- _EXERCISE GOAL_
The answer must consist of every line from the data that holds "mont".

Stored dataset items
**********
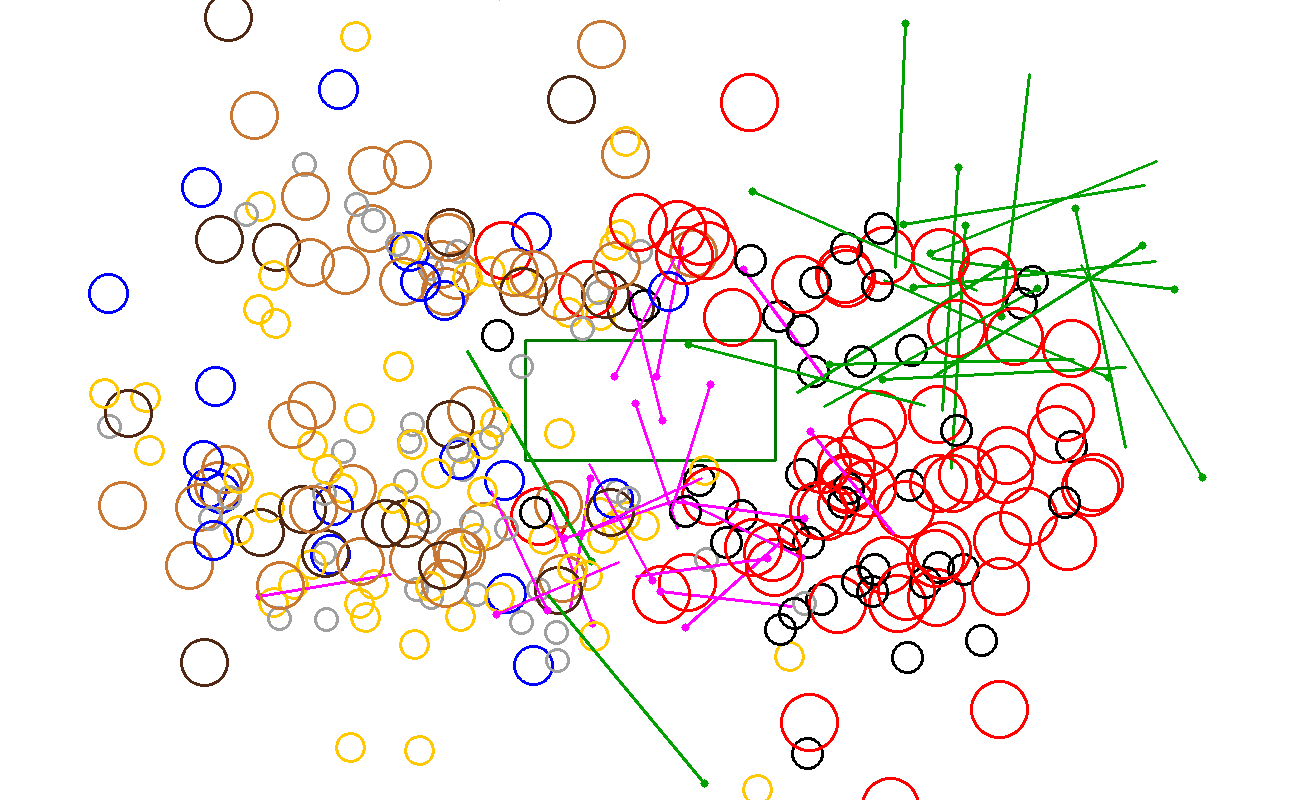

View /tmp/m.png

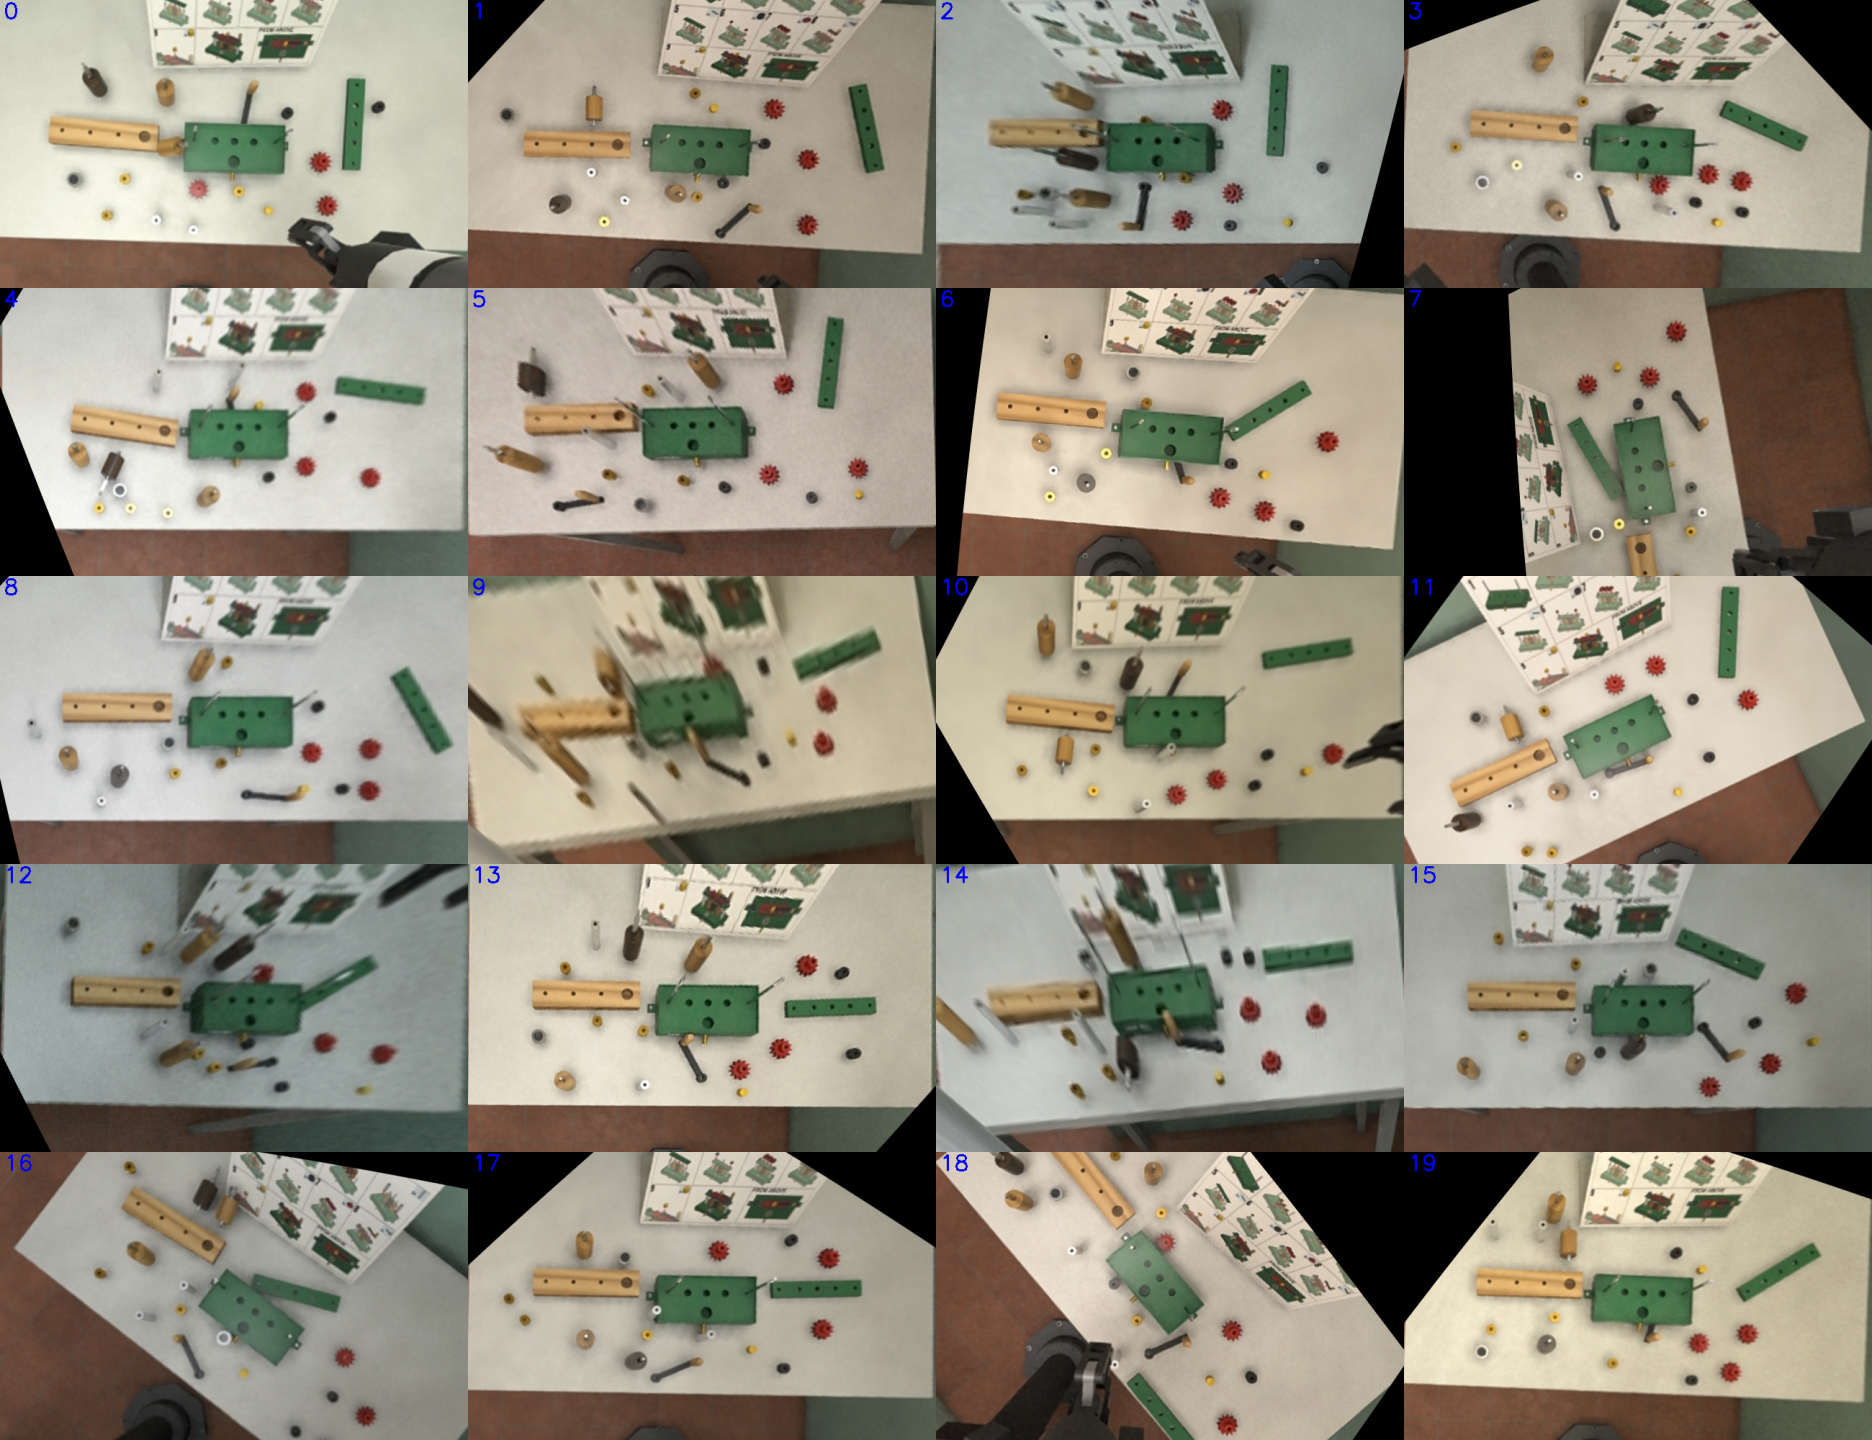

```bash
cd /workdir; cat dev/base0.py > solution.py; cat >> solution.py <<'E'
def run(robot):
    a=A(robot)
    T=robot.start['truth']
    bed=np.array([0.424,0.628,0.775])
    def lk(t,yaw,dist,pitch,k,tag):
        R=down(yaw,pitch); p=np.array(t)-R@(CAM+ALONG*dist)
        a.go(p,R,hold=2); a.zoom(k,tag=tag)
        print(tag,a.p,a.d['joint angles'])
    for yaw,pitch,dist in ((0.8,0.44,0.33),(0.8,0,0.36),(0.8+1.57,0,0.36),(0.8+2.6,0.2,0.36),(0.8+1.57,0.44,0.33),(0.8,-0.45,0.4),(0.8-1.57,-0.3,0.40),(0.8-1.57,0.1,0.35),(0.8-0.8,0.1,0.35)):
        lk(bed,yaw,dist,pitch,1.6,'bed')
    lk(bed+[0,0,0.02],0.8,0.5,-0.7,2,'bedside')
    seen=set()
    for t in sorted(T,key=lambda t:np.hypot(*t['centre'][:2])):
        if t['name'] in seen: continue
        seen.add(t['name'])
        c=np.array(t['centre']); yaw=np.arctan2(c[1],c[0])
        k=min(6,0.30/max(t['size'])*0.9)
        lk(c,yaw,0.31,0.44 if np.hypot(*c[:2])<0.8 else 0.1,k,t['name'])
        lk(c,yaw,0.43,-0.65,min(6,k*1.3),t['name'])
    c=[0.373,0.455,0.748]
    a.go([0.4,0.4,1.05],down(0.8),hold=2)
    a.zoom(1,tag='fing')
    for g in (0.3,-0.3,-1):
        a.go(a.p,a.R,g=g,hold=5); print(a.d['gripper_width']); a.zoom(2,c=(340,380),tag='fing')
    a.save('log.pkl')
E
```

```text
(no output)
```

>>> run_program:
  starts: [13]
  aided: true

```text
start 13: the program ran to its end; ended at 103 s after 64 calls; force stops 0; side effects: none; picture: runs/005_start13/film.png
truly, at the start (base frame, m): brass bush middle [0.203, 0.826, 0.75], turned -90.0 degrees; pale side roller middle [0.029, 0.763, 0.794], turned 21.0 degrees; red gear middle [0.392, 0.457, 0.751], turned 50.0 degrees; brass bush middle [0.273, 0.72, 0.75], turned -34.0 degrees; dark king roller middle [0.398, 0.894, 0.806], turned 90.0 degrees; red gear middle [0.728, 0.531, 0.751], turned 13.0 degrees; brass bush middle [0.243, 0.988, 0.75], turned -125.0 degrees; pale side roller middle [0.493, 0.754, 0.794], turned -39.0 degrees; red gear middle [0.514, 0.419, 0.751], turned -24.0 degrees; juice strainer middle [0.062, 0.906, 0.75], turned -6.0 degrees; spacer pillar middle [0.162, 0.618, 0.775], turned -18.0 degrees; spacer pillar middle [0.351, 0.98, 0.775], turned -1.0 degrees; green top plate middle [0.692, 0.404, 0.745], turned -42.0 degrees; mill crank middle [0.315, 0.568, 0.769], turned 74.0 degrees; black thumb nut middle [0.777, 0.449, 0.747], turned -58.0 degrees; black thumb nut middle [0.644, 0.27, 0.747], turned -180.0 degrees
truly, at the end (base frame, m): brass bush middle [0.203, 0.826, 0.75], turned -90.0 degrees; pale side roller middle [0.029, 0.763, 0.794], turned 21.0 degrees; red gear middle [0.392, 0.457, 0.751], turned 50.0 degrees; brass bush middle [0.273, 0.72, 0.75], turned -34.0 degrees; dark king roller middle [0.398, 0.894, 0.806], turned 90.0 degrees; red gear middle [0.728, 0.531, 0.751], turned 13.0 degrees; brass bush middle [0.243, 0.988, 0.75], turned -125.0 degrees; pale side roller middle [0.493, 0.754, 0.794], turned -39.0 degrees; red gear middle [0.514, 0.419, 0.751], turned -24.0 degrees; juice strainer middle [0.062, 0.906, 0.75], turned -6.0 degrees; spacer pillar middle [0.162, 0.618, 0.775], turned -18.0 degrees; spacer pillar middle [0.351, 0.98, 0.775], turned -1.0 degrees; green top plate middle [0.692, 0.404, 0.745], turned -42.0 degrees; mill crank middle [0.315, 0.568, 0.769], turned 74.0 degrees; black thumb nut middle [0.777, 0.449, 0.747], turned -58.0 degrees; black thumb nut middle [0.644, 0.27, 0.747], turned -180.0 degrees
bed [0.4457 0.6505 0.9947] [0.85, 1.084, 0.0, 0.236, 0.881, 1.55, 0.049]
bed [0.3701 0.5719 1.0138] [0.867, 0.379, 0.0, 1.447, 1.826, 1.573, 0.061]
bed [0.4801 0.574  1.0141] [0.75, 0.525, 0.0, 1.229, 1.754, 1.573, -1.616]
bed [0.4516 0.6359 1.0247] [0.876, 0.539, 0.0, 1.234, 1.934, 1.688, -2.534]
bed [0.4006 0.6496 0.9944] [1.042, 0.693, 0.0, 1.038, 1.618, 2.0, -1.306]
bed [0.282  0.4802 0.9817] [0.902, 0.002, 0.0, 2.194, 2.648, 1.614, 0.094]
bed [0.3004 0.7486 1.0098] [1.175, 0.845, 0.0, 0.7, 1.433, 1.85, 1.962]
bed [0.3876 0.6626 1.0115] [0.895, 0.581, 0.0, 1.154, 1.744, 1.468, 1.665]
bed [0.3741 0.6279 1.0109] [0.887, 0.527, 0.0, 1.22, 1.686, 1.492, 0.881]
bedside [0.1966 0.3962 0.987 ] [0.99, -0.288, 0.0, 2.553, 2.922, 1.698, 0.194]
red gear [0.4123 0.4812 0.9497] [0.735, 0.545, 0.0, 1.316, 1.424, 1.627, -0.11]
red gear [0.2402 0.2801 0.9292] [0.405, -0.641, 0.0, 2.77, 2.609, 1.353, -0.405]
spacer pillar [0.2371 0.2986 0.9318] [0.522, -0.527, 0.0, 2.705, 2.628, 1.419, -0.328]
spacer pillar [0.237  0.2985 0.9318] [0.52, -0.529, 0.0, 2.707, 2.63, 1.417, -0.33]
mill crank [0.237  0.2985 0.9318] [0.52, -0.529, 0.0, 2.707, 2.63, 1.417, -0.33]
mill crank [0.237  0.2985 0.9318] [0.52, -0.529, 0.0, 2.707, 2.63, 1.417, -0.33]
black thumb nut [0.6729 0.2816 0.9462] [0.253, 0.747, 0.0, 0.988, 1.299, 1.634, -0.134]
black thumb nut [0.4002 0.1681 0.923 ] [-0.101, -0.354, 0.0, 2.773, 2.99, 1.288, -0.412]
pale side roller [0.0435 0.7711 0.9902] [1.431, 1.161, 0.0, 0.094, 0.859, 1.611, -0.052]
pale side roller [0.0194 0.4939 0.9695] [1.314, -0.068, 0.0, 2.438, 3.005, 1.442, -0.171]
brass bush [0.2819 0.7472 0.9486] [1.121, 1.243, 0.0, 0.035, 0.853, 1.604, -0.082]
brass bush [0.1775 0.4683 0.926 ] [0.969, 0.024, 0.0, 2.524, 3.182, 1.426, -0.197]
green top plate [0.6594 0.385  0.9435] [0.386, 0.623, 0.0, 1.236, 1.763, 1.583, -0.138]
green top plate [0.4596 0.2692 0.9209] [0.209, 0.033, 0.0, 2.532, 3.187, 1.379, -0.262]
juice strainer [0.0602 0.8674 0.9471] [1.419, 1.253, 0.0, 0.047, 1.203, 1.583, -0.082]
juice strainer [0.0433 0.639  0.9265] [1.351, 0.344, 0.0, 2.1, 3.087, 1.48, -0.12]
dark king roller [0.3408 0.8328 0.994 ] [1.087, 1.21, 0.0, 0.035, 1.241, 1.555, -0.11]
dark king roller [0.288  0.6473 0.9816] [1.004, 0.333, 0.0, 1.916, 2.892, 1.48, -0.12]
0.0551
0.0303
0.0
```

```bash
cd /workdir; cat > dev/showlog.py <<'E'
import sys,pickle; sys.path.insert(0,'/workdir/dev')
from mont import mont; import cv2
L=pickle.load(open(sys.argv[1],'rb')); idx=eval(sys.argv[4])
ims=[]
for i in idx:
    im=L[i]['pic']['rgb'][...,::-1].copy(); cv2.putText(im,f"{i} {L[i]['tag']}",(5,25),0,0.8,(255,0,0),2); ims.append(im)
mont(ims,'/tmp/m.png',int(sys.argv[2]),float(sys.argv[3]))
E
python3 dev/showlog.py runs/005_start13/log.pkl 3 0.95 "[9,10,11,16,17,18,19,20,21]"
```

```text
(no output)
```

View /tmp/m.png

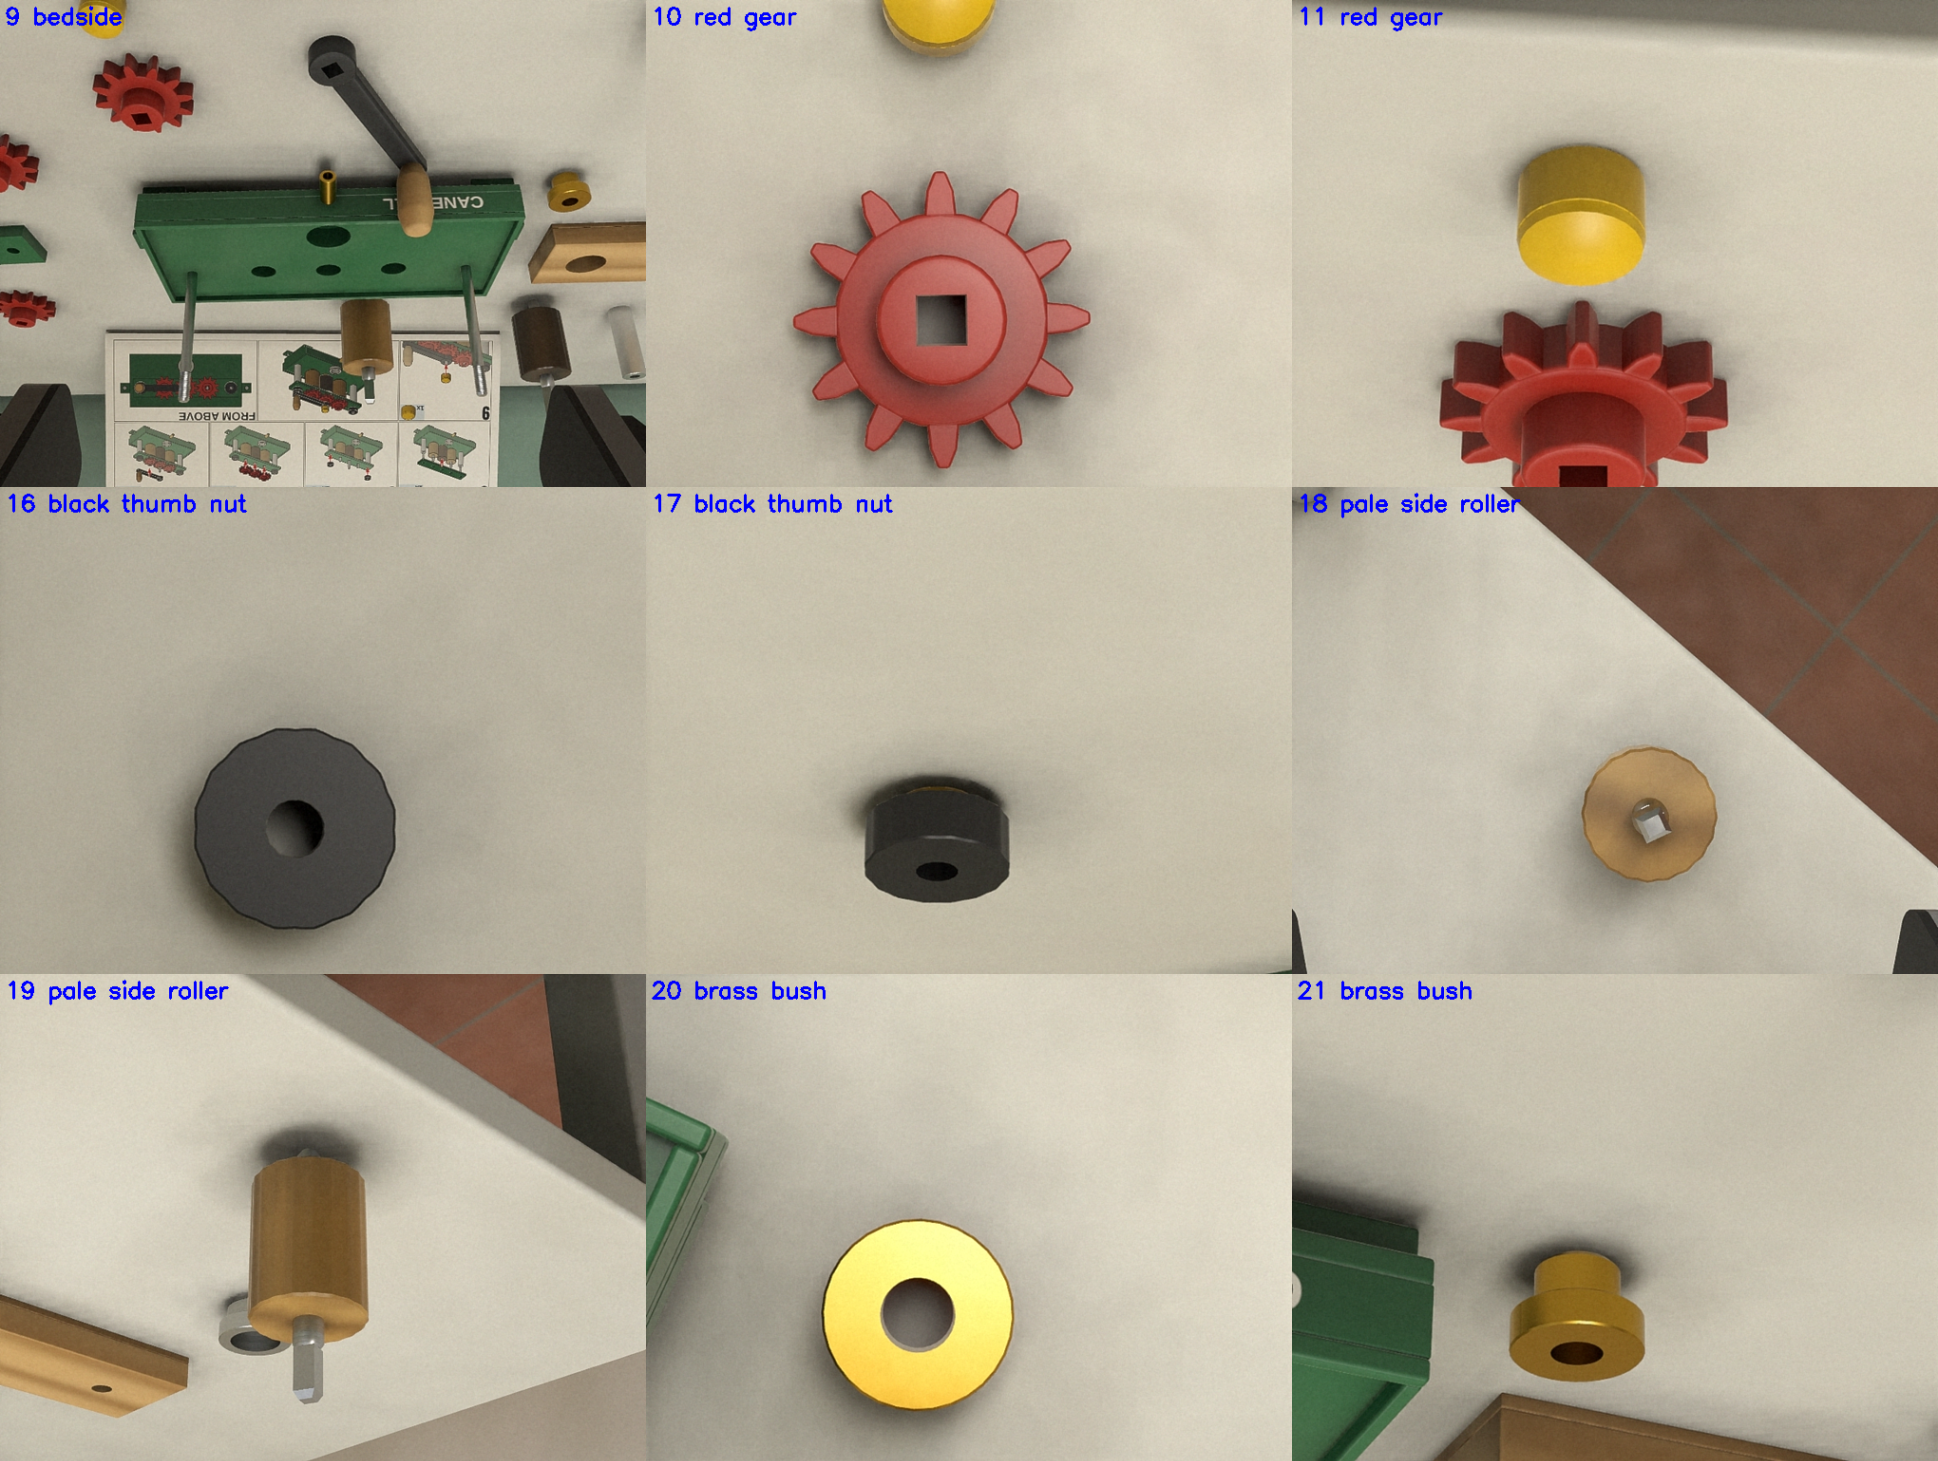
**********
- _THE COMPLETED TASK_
from mont import mont; import cv2
mont(ims,'/tmp/m.png',int(sys.argv[2]),float(sys.argv[3]))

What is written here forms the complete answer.